Pasien dengan skor stigma yang lebih tinggi ditemukan memiliki kemungkinan lebih tinggi untuk mengalami gejala yang lebih parah, kecemasan, depresi, penurunan harga diri dan pikiran untuk menyakiti diri sendiri, dan lebih cenderung menganggur karena disabilitas.

“Orang-orang mengatakan mereka tidak diizinkan untuk kembali bekerja, dikucilkan dari teman dan keluarga, menjadi sasaran tindakan pengendalian infeksi yang tidak perlu dan memalukan, dituduh malas atau lemah, atau dituduh berpura-pura gejala,” lapor Damant.

Klinik dan survei ini didukung oleh Layanan Kesehatan Universitas Alberta dan Alberta. Sementara Damant mengakui ukuran sampel untuk penelitian ini relatif kecil, dia mengatakan hasilnya signifikan karena ini adalah salah satu pemeriksaan kuantitatif pertama terhadap stigma pada pasien COVID yang lama. Dia berharap untuk menyempurnakan kuesioner dan mengujinya di negara lain.

Pasien ‘tidak berpura-pura’

Damant juga berharap sikap akan berubah karena lebih banyak yang mengerti tentang long COVID dan dampak stigma pada pasien.

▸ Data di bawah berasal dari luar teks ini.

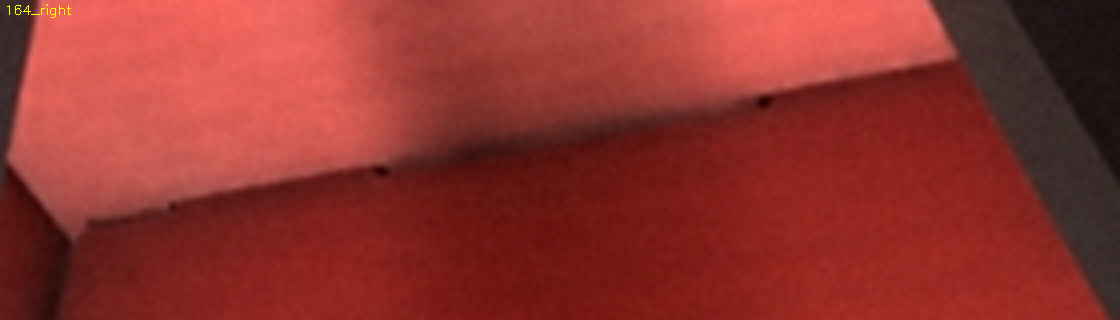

“Saya berharap melalui peningkatan literasi dan kesadaran kesehatan, orang akan menjadi lebih berempati dan berpikiran terbuka,” katanya.

Damant meresepkan mendengarkan tanpa menghakimi sebagai langkah pertama untuk merawat pasien yang mengalami stigma.

“Orang yang menderita long COVID tidak berpura-pura, mereka tidak lemah, mereka tidak perlu dirawat seperti menderita penyakit menular,” kata Damant. “Informasi yang salah, stereotip, pelabelan, hanya melanggengkan stigmatisasi, jadi kita perlu menantangnya.”

Fung setuju. Dia mengatakan dia bahkan menemukan kenyamanan dalam hasil penelitian, menyadari bahwa pengalamannya dengan stigma terkait penyakit tidaklah unik. Menjadi pasien COVID yang lama telah membantunya membangun empati dan membuatnya lebih sadar akan bias bawaan setiap orang.

“Ini adalah perjuangan, kurva pembelajaran, yang membantu saya mulai mengadvokasi pasien lain yang mungkin memiliki penyakit kronis, termasuk COVID yang lama dan terutama myalgic encephalomyelitis, yang telah diabaikan selama beberapa dekade, dan saya berharap mereka akan mendapat manfaat,” dia kata. “Kebaikan dapat membantu mengurangi bahaya.”

Pekerjaan ini diterbitkan dalam jurnal eClinicalMedicine.

Informasi lebih lanjut: Ronald W. Damant et al, Keandalan dan validitas kuesioner stigma kondisi pasca COVID-19: Studi kohort prospektif, eClinicalMedicine (2022). DOI: 10.1016/j.eclinm.2022.101755

Disediakan oleh Universitas Alberta

Kutipan: Pengangkut jarak jauh COVID menghadapi stigma: Studi (2023, 16 Januari) diambil 16 Januari 2023 dari https://medicalxpress.com/news/2023-01-covid-long-haulers-stigma.html

Dokumen ini tunduk pada hak cipta. Terlepas dari kesepakatan yang adil untuk tujuan studi atau penelitian pribadi, tidak ada bagian yang boleh direproduksi tanpa izin tertulis. Konten disediakan untuk tujuan informasi saja.